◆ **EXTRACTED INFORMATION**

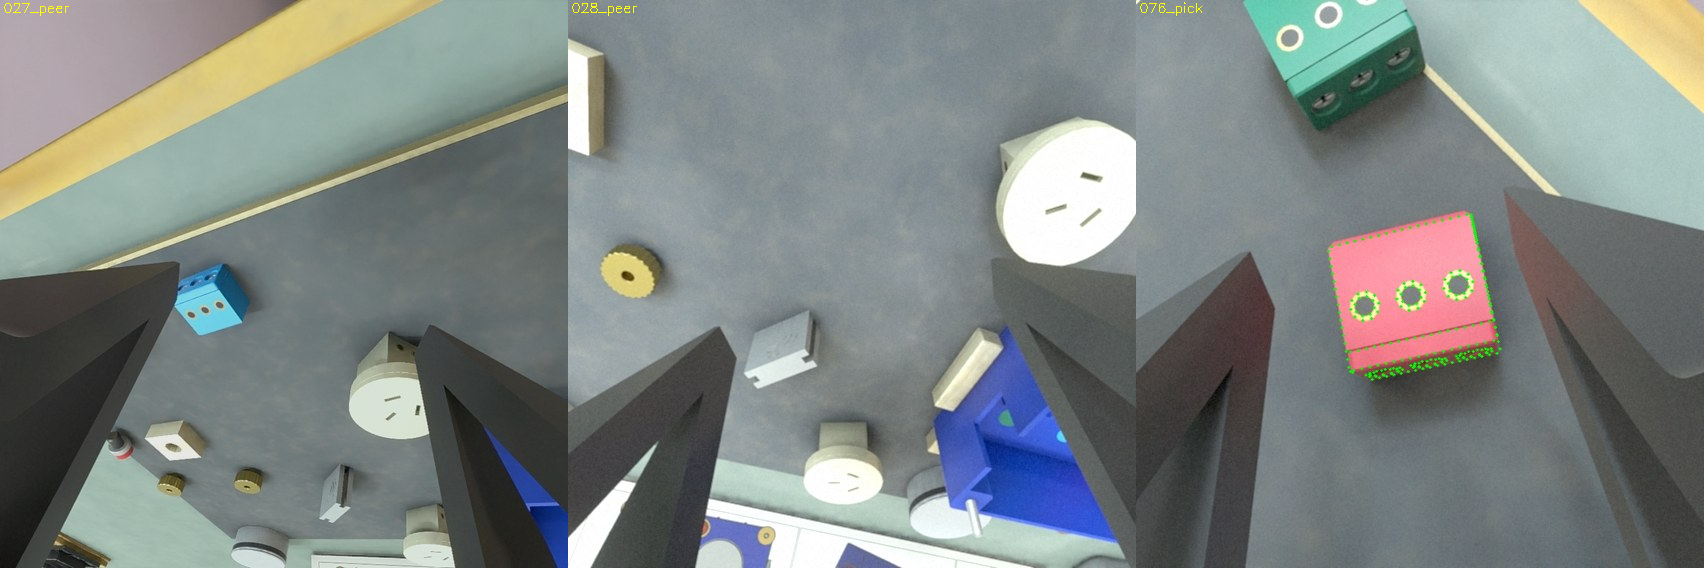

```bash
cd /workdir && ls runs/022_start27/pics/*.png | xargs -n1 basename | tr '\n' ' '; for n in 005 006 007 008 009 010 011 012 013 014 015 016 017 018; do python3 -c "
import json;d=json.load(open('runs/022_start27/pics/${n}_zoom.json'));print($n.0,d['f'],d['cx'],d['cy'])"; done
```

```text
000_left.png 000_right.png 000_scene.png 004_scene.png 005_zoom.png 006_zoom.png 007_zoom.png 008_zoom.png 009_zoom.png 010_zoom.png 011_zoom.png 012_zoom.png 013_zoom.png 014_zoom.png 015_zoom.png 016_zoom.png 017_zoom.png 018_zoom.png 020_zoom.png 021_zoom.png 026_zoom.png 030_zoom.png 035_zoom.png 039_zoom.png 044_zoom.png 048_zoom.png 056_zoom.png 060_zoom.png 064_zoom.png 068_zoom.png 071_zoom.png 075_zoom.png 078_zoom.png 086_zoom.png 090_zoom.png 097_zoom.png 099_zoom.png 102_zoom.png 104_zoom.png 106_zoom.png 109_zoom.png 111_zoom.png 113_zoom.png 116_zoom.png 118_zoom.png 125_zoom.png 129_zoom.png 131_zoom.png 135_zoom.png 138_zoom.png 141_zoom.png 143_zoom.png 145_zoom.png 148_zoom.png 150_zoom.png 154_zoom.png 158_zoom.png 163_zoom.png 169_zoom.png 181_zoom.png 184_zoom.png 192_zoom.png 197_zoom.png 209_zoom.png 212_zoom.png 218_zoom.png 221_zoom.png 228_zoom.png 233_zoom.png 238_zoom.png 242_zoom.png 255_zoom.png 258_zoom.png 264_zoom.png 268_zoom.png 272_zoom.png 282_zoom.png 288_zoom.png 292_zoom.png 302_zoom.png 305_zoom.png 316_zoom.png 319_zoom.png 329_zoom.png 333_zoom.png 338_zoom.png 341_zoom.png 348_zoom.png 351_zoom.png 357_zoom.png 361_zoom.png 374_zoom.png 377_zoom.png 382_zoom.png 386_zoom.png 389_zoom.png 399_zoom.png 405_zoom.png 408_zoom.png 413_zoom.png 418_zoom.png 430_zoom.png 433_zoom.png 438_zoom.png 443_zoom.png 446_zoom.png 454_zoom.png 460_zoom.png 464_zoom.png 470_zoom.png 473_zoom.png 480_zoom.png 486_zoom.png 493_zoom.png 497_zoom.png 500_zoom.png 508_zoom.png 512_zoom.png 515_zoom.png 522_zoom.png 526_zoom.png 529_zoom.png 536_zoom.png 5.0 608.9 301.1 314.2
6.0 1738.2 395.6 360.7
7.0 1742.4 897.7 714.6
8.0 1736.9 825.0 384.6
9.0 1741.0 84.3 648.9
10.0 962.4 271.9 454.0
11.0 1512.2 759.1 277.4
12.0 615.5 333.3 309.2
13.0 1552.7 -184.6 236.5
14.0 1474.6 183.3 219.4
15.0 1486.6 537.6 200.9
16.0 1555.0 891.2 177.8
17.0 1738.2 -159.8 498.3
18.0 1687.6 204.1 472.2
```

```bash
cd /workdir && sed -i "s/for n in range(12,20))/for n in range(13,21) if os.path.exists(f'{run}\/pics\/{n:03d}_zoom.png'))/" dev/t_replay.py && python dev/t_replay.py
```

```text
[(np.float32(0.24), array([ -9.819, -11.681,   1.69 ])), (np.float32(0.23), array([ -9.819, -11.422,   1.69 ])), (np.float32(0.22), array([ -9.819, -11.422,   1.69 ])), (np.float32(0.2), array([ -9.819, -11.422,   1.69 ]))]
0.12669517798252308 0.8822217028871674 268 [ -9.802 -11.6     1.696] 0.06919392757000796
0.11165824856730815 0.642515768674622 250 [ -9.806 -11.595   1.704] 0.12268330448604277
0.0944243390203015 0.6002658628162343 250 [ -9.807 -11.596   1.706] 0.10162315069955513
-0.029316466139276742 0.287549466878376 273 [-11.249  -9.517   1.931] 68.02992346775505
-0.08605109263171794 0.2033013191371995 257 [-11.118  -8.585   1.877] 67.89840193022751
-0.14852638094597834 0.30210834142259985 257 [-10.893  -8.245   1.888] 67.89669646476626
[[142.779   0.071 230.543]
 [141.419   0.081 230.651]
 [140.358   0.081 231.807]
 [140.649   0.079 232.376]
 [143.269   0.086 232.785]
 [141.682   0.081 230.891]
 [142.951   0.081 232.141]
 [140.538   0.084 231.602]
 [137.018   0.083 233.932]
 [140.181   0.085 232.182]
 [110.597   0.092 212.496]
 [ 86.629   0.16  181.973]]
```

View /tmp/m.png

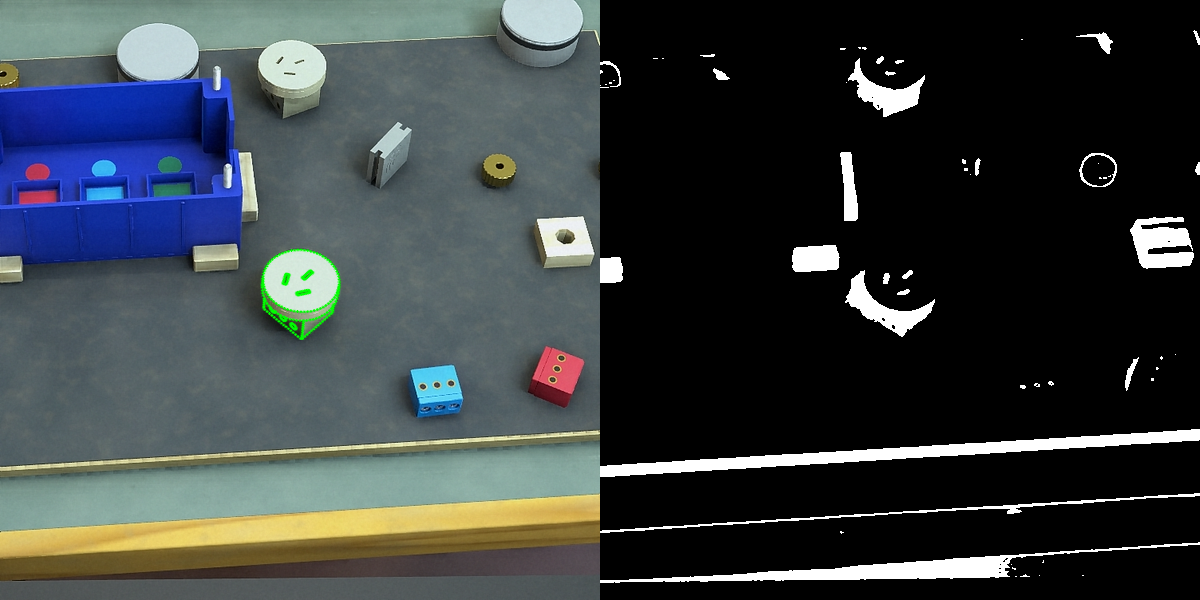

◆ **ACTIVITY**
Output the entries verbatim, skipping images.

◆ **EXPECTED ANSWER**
```bash
cd /workdir && ls runs/022_start27/pics/*.png | xargs -n1 basename | tr '\n' ' '; for n in 005 006 007 008 009 010 011 012 013 014 015 016 017 018; do python3 -c "
import json;d=json.load(open('runs/022_start27/pics/${n}_zoom.json'));print($n.0,d['f'],d['cx'],d['cy'])"; done
```

```text
000_left.png 000_right.png 000_scene.png 004_scene.png 005_zoom.png 006_zoom.png 007_zoom.png 008_zoom.png 009_zoom.png 010_zoom.png 011_zoom.png 012_zoom.png 013_zoom.png 014_zoom.png 015_zoom.png 016_zoom.png 017_zoom.png 018_zoom.png 020_zoom.png 021_zoom.png 026_zoom.png 030_zoom.png 035_zoom.png 039_zoom.png 044_zoom.png 048_zoom.png 056_zoom.png 060_zoom.png 064_zoom.png 068_zoom.png 071_zoom.png 075_zoom.png 078_zoom.png 086_zoom.png 090_zoom.png 097_zoom.png 099_zoom.png 102_zoom.png 104_zoom.png 106_zoom.png 109_zoom.png 111_zoom.png 113_zoom.png 116_zoom.png 118_zoom.png 125_zoom.png 129_zoom.png 131_zoom.png 135_zoom.png 138_zoom.png 141_zoom.png 143_zoom.png 145_zoom.png 148_zoom.png 150_zoom.png 154_zoom.png 158_zoom.png 163_zoom.png 169_zoom.png 181_zoom.png 184_zoom.png 192_zoom.png 197_zoom.png 209_zoom.png 212_zoom.png 218_zoom.png 221_zoom.png 228_zoom.png 233_zoom.png 238_zoom.png 242_zoom.png 255_zoom.png 258_zoom.png 264_zoom.png 268_zoom.png 272_zoom.png 282_zoom.png 288_zoom.png 292_zoom.png 302_zoom.png 305_zoom.png 316_zoom.png 319_zoom.png 329_zoom.png 333_zoom.png 338_zoom.png 341_zoom.png 348_zoom.png 351_zoom.png 357_zoom.png 361_zoom.png 374_zoom.png 377_zoom.png 382_zoom.png 386_zoom.png 389_zoom.png 399_zoom.png 405_zoom.png 408_zoom.png 413_zoom.png 418_zoom.png 430_zoom.png 433_zoom.png 438_zoom.png 443_zoom.png 446_zoom.png 454_zoom.png 460_zoom.png 464_zoom.png 470_zoom.png 473_zoom.png 480_zoom.png 486_zoom.png 493_zoom.png 497_zoom.png 500_zoom.png 508_zoom.png 512_zoom.png 515_zoom.png 522_zoom.png 526_zoom.png 529_zoom.png 536_zoom.png 5.0 608.9 301.1 314.2
6.0 1738.2 395.6 360.7
7.0 1742.4 897.7 714.6
8.0 1736.9 825.0 384.6
9.0 1741.0 84.3 648.9
10.0 962.4 271.9 454.0
11.0 1512.2 759.1 277.4
12.0 615.5 333.3 309.2
13.0 1552.7 -184.6 236.5
14.0 1474.6 183.3 219.4
15.0 1486.6 537.6 200.9
16.0 1555.0 891.2 177.8
17.0 1738.2 -159.8 498.3
18.0 1687.6 204.1 472.2
```

```bash
cd /workdir && sed -i "s/for n in range(12,20))/for n in range(13,21) if os.path.exists(f'{run}\/pics\/{n:03d}_zoom.png'))/" dev/t_replay.py && python dev/t_replay.py
```

```text
[(np.float32(0.24), array([ -9.819, -11.681,   1.69 ])), (np.float32(0.23), array([ -9.819, -11.422,   1.69 ])), (np.float32(0.22), array([ -9.819, -11.422,   1.69 ])), (np.float32(0.2), array([ -9.819, -11.422,   1.69 ]))]
0.12669517798252308 0.8822217028871674 268 [ -9.802 -11.6     1.696] 0.06919392757000796
0.11165824856730815 0.642515768674622 250 [ -9.806 -11.595   1.704] 0.12268330448604277
0.0944243390203015 0.6002658628162343 250 [ -9.807 -11.596   1.706] 0.10162315069955513
-0.029316466139276742 0.287549466878376 273 [-11.249  -9.517   1.931] 68.02992346775505
-0.08605109263171794 0.2033013191371995 257 [-11.118  -8.585   1.877] 67.89840193022751
-0.14852638094597834 0.30210834142259985 257 [-10.893  -8.245   1.888] 67.89669646476626
[[142.779   0.071 230.543]
 [141.419   0.081 230.651]
 [140.358   0.081 231.807]
 [140.649   0.079 232.376]
 [143.269   0.086 232.785]
 [141.682   0.081 230.891]
 [142.951   0.081 232.141]
 [140.538   0.084 231.602]
 [137.018   0.083 233.932]
 [140.181   0.085 232.182]
 [110.597   0.092 212.496]
 [ 86.629   0.16  181.973]]
```

View /tmp/m.png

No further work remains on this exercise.